In Figure 3, resistance R11 = IKΩ, electrolytic capacitor C11
2 shows experimental data on changes in the anode voltage of the light-emitting element and the anode voltage of the light-receiving element when the power is turned on when using 100 μF. In the figure, a shows the variation range shape of the anode (point a) of the light emitting element, and b shows the waveform, that is, the voltage rise characteristic, of the anode (point b) of the light receiving element PD. The time constant at point a was ζ=100 ms.

From this figure, it can be seen that the light receiving element PD can sufficiently respond to the light output of the light emitting element LD.

Note that the time constant ζ on the signal line of the feedbank system is
It has been experimentally confirmed that there is no adverse effect on the light output control of the light emitting element LD. That is, this value is sufficient for the reaction rate of the feed bank system.

In the above embodiment, the electrolytic capacitor C1l of the low-pass filter is connected between the base of the constant current transistor Trll and the ground, but it may be connected to the emitter or collector side of the transistor Trll instead.

(F) Effects of the Invention According to this invention, a low-pass filter is provided in the foot bank system to make the time constant of the driving current of the light emitting element greater than the response time constant of the light receiving element, so that the power supply voltage can be turned on/off. It is possible to suppress not only the surge current at the time of operation but also the surge current near the operational amplifier A and the signal line, and therefore the light emitting element can be completely protected.
A driving circuit for a light emitting element with excellent environmental resistance can be obtained.
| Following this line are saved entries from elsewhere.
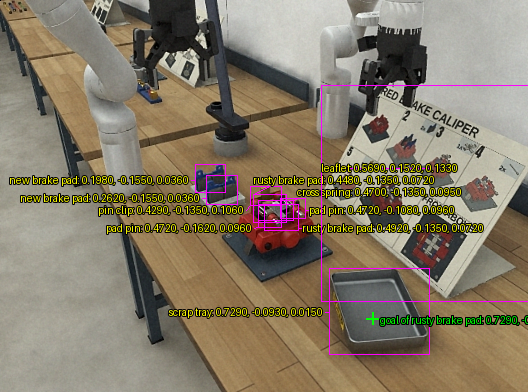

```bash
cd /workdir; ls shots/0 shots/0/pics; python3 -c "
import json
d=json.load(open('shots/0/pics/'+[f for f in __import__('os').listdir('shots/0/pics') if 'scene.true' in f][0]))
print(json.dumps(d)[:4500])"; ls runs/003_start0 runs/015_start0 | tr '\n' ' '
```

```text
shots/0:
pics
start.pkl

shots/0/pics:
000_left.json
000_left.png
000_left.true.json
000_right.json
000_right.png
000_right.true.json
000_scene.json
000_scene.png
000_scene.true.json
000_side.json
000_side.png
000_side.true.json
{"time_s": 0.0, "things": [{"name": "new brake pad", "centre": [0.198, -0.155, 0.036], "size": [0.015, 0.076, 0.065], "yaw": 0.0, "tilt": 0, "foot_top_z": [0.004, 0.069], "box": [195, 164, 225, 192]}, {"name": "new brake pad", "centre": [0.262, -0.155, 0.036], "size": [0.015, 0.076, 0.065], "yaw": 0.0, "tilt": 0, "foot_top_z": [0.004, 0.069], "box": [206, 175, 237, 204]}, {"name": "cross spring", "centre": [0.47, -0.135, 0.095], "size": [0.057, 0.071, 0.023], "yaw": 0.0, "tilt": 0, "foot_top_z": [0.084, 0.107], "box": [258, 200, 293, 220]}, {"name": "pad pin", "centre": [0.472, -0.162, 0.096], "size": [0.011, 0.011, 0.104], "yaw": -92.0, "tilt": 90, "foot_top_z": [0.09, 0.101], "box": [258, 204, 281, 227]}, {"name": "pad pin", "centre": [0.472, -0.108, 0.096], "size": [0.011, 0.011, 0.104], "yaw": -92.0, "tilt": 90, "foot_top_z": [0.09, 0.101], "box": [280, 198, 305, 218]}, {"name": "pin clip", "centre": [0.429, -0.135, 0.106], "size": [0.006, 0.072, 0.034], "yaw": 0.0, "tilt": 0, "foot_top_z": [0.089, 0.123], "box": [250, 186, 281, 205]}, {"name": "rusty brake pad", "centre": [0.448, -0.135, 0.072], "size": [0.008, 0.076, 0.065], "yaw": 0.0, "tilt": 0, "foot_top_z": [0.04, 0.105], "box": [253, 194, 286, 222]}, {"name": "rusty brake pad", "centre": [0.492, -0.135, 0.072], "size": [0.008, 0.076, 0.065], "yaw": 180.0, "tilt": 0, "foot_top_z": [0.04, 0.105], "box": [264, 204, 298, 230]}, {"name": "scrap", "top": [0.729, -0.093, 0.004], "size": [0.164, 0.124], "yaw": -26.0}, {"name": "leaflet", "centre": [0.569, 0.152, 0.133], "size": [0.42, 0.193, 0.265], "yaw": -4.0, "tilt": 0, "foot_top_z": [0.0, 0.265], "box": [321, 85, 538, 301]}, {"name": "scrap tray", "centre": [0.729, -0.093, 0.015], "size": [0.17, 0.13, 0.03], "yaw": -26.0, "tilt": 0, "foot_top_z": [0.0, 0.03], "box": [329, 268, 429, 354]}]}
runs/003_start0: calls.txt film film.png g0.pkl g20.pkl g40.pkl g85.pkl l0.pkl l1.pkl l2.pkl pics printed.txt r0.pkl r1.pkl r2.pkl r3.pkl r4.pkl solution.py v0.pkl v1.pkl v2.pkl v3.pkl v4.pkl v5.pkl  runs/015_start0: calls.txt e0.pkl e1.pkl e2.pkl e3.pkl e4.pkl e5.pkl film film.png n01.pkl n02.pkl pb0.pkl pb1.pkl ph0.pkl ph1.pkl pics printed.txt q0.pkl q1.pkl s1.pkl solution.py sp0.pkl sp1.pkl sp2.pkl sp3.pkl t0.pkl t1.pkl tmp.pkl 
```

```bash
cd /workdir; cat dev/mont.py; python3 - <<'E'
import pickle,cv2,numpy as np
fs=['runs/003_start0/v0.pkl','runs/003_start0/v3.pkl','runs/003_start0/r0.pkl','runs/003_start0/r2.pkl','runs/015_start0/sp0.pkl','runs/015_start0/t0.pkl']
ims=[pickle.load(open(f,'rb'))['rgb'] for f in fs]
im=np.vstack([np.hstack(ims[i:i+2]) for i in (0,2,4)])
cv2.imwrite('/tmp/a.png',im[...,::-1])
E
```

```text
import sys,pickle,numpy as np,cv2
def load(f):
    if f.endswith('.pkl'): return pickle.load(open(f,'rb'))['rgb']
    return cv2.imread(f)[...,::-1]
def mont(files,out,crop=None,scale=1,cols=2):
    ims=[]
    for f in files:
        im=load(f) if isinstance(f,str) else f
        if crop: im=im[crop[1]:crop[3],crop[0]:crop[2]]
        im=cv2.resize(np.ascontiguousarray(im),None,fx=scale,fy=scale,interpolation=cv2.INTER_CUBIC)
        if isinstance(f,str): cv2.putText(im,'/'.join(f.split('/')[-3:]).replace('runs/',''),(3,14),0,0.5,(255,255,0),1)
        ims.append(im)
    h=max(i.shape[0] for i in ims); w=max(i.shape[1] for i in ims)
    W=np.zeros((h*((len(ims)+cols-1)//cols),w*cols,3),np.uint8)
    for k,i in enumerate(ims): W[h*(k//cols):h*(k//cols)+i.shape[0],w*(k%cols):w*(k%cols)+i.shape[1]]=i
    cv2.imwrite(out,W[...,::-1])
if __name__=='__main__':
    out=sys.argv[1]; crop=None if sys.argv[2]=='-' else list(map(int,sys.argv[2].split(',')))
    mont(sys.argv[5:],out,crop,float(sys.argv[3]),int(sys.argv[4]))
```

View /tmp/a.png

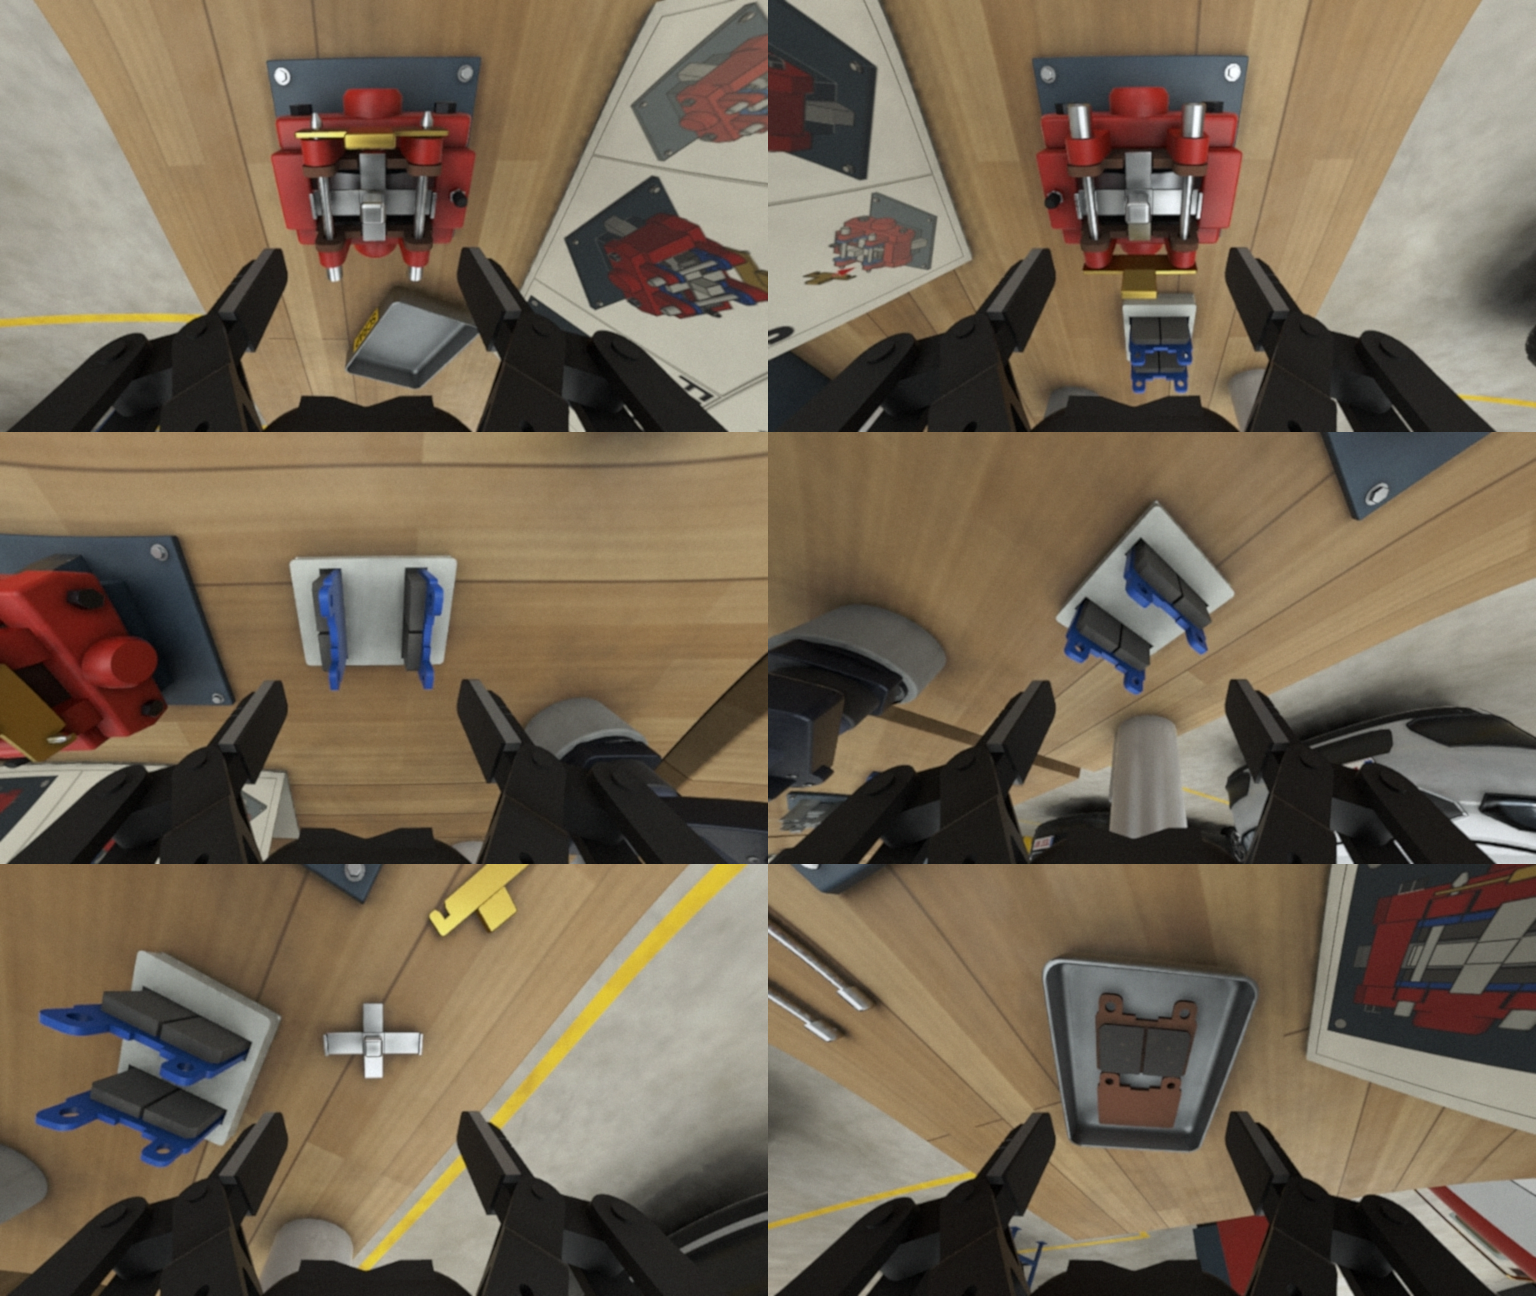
Also, compared to the conventional circuit shown in FIG. 2, the transistor 1111 (Tr2) can be omitted, making the circuit simpler and simpler.
It can be constructed at low cost.

[Brief explanation of the drawing]

Fig. 1 is a connection diagram of a drive circuit for a light emitting element showing one embodiment of the present invention, Fig. 2 is a connection diagram showing a conventional drive circuit for a light emitting element, and Fig. 3 is a low-pass connection diagram of the drive circuit of the above embodiment. FIG. 7 is an example diagram showing the rise characteristics of the anode of the light emitting element and the anode of the light receiving element when the time constant of the filter is selected to a certain value. LD dual light emitting element, PD: light receiving element, A: amplifier,
2: Low-pass filter, Trll: Constant current transistor

Claims (1)

[Claims] (1) In a light emitting element drive circuit that feeds back the light output of the light emitting element to the light emitting element drive circuit system through a feedback circuit system including a light receiving element to drive the light emitting element with a constant current, the feedback circuit system includes: A driving circuit for a light-emitting element, characterized in that a low-pass filter circuit is provided for making the time constant of the driving current of the light-emitting element equal to or greater than the response time constant of the light-receiving element.